Evangelicals in Nicaragua were once overlooked as outcasts. Now no political contender can afford to alienate them. All but one of the leading presidential candidates, including Sandinista leader Daniel Ortega, supported their bid to ban all forms of abortion, even if a mother's life is in danger.
Their ascent has been among the most dramatic in Latin America. At the end of the 1970s, only five percent of Nicaraguans were evangelicals. Now they account for more than 20 percent – some say more than 30 percent – of the population. Their political clout is mounting as fast as the cavernous churches popping up along Managua's highways. They are running for office, partnering with Catholics, and forcing social change – which could augur a new exercise of power among evangelicals throughout the region.
"You can't talk about Nicaraguan society or politics now without talking about evangelicals," says Benjamin Cortes, rector of the Nicaraguan Evangelical University, a 12-year-old private university that sits in the shadow of Managua's Cathedral.
Evangelicals in Guatemala and Brazil also possess notable political influence. But Mr. Cortes says he believes that evangelicals in Nicaragua, one of the poorest nations in the Western hemisphere, have had success in politics because American missionaries overlooked this country throughout the 20th century.
That left Nicaraguans to hold leadership positions within churches big and small, he says, which naturally segued into politics.
The first major sign of evangelicals' ascent here came in 1996, when Guillermo Osorno, a Pentecostal pastor, formed the Christian Path Party and ran for president, finishing in a remarkable third place. His party also earned four seats in the legislature.
Today 21 members are running for the legislature and Mr. Osorno says his presidential hopes still flicker.
They are just a few of the nation's evangelicals seeking political office. "We've always had power in numbers, but we've not always used it," says Roberto Rojas, the vice president for the National Council of Evangelical Pastors of Nicaragua. Two years ago his wife, Elizabeth de Rojas, made a bid to become mayor of Managua. She dropped out before the race was over, but seeking office "gave us all hope" for the possibilities, Rev. Rojas says.
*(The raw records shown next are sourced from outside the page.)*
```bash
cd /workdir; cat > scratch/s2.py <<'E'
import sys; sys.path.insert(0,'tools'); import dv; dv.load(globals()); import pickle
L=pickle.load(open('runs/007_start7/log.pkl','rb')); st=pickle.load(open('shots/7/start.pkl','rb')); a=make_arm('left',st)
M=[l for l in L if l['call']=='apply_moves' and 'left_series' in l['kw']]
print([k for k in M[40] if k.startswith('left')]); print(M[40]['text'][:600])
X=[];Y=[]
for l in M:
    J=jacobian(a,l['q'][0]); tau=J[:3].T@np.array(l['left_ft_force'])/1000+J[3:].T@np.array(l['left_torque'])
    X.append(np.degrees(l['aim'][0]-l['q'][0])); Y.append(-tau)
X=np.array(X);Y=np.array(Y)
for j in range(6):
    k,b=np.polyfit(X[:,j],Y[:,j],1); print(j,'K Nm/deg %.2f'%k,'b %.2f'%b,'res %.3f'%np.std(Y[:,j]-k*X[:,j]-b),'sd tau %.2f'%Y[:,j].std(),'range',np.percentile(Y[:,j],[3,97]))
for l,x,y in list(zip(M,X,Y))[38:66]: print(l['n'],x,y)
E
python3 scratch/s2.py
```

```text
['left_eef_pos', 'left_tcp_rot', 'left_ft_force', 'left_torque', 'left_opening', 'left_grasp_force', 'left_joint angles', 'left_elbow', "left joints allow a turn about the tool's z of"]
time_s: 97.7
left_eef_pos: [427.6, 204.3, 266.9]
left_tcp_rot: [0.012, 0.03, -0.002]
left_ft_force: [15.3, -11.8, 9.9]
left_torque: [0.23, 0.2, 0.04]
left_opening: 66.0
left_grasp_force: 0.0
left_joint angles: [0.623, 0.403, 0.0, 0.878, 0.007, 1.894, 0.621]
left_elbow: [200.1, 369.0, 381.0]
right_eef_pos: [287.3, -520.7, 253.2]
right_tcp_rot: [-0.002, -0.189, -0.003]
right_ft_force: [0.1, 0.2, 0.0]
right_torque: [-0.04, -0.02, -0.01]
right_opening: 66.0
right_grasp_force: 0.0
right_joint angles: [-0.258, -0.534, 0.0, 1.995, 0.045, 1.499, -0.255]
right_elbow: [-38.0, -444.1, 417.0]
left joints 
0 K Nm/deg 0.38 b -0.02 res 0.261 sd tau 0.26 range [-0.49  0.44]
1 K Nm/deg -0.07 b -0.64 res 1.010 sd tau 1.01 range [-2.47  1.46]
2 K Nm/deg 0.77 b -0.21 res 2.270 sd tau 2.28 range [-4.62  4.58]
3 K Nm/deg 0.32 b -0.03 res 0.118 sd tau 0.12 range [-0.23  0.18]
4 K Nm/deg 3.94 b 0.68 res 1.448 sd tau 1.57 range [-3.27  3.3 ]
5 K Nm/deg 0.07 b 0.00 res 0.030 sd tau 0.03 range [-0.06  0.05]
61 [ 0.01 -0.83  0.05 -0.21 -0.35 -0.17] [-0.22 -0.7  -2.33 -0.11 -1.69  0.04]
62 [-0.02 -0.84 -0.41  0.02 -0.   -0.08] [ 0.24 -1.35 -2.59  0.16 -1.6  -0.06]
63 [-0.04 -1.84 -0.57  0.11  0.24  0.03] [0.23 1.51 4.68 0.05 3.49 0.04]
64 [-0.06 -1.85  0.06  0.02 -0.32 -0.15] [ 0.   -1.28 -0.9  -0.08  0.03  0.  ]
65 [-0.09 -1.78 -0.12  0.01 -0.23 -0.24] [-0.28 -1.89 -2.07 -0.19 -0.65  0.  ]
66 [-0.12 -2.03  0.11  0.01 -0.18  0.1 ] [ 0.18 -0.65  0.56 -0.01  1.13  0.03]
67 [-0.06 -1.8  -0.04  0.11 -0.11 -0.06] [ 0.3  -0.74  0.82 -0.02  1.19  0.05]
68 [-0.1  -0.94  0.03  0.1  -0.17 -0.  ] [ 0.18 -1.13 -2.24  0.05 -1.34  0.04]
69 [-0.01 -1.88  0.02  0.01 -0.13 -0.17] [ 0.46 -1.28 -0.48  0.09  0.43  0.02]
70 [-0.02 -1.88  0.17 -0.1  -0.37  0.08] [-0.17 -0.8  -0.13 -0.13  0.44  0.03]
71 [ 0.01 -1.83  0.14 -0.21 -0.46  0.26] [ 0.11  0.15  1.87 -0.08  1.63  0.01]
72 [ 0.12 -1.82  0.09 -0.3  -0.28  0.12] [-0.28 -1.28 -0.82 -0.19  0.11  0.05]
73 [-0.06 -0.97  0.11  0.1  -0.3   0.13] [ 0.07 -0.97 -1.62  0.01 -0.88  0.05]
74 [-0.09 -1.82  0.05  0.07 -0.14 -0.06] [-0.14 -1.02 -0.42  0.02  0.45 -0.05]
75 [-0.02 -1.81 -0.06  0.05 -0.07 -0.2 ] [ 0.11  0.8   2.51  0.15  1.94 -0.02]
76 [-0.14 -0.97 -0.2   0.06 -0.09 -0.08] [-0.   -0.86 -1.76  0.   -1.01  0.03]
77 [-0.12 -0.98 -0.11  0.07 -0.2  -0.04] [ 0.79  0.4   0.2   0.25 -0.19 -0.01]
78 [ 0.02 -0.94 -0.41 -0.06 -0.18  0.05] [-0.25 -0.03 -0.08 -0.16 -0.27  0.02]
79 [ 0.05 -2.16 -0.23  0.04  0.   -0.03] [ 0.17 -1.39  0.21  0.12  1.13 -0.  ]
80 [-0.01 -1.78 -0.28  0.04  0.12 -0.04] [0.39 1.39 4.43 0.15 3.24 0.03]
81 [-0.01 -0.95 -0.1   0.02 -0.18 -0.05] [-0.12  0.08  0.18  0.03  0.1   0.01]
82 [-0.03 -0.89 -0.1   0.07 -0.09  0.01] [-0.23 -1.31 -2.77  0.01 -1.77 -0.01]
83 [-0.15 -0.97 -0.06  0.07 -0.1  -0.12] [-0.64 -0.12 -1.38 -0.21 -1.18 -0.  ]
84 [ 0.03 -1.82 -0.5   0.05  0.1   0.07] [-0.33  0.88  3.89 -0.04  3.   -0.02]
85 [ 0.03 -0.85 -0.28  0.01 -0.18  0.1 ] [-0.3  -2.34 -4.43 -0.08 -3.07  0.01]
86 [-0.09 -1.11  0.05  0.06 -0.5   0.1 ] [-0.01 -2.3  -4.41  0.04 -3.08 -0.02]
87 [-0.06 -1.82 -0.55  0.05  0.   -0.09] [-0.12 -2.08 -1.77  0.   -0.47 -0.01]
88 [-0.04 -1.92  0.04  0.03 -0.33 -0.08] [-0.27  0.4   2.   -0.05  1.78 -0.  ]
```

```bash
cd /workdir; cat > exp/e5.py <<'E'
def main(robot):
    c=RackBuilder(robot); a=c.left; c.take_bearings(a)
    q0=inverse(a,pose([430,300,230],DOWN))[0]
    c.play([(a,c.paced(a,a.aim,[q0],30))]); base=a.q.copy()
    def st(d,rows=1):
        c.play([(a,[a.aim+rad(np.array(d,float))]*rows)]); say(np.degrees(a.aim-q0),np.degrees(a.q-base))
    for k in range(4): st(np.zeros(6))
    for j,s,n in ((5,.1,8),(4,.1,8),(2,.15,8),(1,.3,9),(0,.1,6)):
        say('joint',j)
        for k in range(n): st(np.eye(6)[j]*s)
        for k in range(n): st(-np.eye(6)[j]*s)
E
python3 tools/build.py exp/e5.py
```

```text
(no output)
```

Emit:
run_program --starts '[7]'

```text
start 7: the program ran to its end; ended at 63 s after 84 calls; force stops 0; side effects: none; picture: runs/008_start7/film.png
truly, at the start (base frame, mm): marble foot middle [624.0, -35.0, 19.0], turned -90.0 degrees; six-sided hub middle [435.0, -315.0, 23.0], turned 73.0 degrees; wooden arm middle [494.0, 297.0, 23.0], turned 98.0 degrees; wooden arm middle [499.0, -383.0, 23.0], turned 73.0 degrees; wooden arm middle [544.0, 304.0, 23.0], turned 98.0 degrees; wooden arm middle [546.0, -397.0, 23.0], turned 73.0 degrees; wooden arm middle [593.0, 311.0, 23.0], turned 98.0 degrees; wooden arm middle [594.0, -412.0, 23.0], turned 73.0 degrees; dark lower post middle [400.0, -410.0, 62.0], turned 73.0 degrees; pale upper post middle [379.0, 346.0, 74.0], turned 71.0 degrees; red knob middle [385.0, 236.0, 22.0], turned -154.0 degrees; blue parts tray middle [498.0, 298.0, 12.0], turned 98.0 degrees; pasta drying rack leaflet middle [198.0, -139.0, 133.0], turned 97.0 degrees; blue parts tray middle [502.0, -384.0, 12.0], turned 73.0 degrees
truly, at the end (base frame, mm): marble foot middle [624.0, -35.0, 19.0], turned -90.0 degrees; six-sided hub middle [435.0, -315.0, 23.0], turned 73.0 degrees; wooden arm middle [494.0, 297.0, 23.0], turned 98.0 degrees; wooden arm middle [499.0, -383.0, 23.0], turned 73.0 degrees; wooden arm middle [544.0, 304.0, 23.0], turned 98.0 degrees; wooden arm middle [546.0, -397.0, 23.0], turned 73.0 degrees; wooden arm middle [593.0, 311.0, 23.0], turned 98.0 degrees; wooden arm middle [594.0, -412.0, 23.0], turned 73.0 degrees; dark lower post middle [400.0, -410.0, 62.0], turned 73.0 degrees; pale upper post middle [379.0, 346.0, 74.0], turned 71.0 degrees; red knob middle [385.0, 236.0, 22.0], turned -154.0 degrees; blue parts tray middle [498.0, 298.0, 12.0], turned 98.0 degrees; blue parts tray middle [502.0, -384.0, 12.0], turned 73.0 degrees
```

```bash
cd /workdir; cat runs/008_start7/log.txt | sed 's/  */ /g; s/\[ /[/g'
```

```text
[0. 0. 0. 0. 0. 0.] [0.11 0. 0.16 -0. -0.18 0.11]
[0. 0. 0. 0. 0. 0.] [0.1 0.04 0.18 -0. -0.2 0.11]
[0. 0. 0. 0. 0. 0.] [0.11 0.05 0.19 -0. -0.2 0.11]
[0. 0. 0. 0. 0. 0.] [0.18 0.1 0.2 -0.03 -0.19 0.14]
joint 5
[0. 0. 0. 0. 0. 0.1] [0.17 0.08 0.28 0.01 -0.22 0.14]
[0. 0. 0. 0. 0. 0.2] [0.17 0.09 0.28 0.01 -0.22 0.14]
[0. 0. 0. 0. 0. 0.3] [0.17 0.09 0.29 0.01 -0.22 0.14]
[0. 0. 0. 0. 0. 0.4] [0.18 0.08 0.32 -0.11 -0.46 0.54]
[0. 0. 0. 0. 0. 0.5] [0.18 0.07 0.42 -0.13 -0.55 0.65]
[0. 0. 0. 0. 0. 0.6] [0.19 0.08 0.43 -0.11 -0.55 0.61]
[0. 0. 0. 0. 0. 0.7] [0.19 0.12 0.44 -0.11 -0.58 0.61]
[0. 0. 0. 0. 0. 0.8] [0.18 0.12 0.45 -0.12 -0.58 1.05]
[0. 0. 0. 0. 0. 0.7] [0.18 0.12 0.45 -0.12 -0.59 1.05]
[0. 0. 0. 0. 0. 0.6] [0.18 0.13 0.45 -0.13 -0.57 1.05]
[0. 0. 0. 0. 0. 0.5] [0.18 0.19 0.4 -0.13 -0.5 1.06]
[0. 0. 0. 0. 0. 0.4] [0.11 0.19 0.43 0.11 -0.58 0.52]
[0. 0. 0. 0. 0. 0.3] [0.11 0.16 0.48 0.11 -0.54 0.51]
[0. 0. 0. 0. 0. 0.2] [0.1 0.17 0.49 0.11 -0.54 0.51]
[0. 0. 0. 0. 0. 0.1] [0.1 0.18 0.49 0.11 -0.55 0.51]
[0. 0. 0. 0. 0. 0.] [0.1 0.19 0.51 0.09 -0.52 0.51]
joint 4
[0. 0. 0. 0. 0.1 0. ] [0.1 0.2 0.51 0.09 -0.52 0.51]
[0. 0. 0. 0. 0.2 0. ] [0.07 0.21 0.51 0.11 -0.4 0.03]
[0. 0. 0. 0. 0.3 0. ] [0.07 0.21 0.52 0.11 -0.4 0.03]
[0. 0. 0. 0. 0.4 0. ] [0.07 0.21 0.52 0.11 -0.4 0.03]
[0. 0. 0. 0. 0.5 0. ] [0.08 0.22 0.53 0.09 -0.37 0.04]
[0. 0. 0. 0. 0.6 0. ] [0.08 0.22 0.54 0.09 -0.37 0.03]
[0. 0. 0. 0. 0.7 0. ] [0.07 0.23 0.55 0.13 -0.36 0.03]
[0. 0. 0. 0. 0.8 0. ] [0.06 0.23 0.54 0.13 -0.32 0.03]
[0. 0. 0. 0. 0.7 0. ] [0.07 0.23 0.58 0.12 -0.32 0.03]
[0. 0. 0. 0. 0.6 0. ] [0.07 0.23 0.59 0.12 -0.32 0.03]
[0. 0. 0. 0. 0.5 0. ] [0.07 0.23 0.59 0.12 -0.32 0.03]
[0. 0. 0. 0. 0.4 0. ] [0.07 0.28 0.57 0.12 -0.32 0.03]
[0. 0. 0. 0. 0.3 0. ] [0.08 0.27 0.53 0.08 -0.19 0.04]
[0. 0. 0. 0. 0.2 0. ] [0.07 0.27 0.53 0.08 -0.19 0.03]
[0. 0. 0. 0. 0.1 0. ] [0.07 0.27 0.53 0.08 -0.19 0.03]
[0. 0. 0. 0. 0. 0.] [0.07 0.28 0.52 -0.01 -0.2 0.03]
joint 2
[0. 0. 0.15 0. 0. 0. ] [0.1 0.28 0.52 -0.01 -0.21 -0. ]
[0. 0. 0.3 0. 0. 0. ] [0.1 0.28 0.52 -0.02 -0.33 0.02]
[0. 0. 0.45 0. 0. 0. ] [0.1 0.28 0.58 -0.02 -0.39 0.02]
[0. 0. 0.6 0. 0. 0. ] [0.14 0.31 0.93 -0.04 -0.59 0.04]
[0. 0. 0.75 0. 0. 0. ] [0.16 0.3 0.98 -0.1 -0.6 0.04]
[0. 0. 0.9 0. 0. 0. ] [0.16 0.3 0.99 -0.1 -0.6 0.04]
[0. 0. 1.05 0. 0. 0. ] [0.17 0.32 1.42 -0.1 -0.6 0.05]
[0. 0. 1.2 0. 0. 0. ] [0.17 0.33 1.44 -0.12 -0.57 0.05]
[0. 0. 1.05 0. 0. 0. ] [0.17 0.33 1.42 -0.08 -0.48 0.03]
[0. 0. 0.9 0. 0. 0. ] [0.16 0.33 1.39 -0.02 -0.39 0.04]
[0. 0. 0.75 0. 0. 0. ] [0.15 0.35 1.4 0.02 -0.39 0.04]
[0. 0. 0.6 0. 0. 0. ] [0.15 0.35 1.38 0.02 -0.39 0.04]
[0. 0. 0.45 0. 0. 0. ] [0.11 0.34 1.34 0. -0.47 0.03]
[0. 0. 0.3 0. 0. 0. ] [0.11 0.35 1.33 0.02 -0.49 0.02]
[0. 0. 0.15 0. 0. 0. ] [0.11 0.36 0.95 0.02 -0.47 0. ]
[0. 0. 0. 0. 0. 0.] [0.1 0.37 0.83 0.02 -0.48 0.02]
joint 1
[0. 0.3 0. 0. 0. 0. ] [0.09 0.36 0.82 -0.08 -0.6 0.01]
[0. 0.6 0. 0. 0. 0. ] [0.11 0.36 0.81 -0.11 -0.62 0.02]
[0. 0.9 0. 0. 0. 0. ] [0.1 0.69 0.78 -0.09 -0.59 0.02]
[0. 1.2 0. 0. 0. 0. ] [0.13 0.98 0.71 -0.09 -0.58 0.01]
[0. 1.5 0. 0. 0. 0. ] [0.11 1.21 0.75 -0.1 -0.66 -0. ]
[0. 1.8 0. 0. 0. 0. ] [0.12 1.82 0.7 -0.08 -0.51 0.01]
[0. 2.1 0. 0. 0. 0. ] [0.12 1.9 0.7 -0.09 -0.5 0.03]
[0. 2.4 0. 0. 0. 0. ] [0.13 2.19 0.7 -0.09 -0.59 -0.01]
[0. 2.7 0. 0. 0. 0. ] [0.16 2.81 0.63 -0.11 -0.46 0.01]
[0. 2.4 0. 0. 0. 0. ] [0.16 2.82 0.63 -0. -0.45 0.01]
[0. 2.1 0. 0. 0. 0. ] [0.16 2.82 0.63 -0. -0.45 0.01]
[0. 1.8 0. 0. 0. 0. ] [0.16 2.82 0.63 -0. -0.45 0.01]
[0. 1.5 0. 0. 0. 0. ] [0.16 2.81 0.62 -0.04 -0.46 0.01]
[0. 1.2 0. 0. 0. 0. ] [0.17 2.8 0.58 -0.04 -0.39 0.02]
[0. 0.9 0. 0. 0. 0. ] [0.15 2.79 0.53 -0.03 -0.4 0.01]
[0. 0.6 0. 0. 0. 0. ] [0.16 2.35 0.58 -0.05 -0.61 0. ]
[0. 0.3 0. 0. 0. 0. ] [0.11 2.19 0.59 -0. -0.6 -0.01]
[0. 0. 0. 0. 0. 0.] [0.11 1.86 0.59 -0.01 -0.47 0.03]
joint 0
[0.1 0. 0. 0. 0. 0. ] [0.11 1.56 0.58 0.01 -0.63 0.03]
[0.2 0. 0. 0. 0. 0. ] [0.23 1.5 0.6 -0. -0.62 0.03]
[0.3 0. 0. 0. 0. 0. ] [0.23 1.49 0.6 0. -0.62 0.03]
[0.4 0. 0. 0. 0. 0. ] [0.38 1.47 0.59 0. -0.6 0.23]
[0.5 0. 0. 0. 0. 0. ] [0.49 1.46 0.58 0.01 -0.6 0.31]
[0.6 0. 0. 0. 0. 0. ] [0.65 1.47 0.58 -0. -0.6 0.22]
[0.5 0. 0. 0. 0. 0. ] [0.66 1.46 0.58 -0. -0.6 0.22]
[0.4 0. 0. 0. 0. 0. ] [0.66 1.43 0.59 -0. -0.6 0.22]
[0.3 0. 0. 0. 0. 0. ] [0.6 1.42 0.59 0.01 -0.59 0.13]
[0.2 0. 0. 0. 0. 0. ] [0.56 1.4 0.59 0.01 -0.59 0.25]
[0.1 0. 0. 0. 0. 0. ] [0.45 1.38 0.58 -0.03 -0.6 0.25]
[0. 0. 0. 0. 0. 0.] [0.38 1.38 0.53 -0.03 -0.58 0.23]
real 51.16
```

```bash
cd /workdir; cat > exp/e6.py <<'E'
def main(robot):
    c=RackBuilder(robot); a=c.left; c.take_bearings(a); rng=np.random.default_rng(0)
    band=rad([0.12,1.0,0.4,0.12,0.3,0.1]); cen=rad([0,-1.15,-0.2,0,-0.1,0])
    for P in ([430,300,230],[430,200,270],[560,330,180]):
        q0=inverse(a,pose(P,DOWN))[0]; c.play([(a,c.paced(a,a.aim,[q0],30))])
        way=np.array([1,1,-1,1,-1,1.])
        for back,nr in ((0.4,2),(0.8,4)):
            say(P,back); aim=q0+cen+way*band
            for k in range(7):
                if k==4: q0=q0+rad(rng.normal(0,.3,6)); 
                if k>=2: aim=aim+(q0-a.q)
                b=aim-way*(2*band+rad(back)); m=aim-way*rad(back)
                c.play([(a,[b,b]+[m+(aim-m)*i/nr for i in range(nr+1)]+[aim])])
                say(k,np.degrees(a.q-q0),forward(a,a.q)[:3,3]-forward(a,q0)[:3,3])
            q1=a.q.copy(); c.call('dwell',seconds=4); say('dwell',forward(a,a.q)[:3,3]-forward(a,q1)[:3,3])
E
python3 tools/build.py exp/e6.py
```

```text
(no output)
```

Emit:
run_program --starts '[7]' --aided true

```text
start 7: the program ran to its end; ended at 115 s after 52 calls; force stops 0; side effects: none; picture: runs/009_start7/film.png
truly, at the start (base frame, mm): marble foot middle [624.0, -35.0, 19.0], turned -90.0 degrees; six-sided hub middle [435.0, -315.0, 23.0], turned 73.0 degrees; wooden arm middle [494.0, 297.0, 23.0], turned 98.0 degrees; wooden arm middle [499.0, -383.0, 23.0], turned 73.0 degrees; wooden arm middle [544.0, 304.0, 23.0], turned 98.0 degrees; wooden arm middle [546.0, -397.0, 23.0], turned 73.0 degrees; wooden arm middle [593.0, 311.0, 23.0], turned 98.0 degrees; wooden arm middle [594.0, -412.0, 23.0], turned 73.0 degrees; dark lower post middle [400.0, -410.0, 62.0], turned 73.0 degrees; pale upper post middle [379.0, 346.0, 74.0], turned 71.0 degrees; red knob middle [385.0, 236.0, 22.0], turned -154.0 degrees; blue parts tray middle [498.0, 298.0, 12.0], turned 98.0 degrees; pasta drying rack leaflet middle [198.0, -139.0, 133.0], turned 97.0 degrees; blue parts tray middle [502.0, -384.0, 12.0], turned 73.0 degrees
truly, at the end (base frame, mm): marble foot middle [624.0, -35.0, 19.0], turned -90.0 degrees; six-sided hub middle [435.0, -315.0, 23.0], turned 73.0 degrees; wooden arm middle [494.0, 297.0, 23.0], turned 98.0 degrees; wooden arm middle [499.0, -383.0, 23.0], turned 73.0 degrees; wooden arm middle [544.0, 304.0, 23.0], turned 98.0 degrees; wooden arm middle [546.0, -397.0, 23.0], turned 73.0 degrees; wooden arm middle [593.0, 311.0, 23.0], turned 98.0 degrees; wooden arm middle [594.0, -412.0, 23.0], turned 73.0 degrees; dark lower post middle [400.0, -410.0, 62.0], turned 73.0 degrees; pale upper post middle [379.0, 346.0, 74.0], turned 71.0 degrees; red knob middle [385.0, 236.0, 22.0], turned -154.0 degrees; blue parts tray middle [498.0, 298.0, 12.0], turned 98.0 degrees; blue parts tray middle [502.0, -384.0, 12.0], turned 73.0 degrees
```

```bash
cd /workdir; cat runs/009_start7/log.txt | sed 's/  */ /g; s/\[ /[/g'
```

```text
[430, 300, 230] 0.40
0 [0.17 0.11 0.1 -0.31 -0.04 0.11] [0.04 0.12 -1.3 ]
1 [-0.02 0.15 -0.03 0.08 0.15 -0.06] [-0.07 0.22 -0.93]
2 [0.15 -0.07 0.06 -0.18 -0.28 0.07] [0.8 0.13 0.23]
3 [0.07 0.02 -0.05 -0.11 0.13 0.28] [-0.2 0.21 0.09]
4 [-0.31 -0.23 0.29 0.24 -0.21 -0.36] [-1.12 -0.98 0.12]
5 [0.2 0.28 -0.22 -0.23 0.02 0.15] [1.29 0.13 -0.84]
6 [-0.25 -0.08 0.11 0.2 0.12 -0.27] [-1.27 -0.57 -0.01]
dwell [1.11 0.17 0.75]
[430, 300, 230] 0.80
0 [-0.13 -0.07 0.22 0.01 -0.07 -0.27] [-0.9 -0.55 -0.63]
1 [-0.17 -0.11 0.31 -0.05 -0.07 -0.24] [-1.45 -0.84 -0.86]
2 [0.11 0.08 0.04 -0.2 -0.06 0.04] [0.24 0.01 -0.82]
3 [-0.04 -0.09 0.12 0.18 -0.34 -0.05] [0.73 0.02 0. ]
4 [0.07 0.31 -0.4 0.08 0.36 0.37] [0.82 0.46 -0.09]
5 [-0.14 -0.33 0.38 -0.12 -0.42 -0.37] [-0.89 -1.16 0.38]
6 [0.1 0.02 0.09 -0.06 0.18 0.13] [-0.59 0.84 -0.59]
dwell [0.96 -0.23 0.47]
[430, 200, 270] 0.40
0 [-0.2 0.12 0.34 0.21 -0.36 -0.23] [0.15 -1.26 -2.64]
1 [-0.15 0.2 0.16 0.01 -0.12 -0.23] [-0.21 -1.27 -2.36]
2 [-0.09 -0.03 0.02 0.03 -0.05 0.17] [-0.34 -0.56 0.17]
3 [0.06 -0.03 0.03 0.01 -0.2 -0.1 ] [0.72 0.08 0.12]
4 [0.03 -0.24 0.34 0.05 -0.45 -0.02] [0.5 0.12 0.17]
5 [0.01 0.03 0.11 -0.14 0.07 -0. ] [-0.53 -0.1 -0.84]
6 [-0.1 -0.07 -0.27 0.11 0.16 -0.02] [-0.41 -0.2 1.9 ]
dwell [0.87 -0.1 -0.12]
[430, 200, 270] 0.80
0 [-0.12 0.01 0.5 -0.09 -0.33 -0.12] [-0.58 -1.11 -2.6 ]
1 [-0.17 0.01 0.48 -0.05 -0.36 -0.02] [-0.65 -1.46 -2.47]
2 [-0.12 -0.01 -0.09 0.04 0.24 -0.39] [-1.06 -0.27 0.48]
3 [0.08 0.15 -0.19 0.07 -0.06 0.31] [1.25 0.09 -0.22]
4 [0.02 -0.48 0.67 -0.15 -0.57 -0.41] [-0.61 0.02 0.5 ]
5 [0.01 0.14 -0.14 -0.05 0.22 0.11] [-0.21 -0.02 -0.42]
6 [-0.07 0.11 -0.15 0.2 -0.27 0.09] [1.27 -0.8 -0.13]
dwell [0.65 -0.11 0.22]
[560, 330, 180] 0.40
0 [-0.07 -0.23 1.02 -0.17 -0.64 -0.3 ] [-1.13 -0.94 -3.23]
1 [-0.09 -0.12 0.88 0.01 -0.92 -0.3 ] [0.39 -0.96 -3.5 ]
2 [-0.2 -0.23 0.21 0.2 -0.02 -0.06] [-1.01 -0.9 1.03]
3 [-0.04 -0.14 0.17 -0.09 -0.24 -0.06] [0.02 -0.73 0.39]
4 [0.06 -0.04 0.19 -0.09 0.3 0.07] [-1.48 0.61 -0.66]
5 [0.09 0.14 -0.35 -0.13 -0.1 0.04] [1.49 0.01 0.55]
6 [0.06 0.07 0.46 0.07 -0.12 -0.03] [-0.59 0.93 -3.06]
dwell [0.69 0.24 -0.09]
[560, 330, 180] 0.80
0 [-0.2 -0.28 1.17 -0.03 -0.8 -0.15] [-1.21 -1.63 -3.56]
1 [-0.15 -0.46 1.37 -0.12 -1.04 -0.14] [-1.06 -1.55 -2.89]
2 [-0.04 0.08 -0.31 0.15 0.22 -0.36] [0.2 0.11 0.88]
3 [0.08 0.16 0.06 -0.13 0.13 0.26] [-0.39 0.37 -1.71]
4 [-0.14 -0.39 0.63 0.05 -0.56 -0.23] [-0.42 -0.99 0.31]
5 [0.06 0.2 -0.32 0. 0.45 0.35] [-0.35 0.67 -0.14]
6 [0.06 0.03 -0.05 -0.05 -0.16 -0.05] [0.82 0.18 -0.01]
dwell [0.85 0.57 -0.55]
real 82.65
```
In the past year, Osorno has traveled to Peru and Ecuador to help evangelicals create political parties modeled after his own. He says he is planning a trip to Bolivia and hopes that evangelicals will increase their political clout across the region. "It's the only way Latin America is going to really change," he says.
That could mean a more conservative tide on social issues. Evangelicals across the region do not vote as a block, and many, such as Cortes, were against the ban on abortion under any circumstances. Some say their divisions have limited their political influence.
But Doug Petersen, who was area director for the Pentecostal Assemblies of God of Central America based in Costa Rica for 15 years starting in the mid-80s, says that on moral issues, such as abortion, they could come together. "I think the one area evangelicals do have huge impact [in Latin America] is where they feel threatened," he says.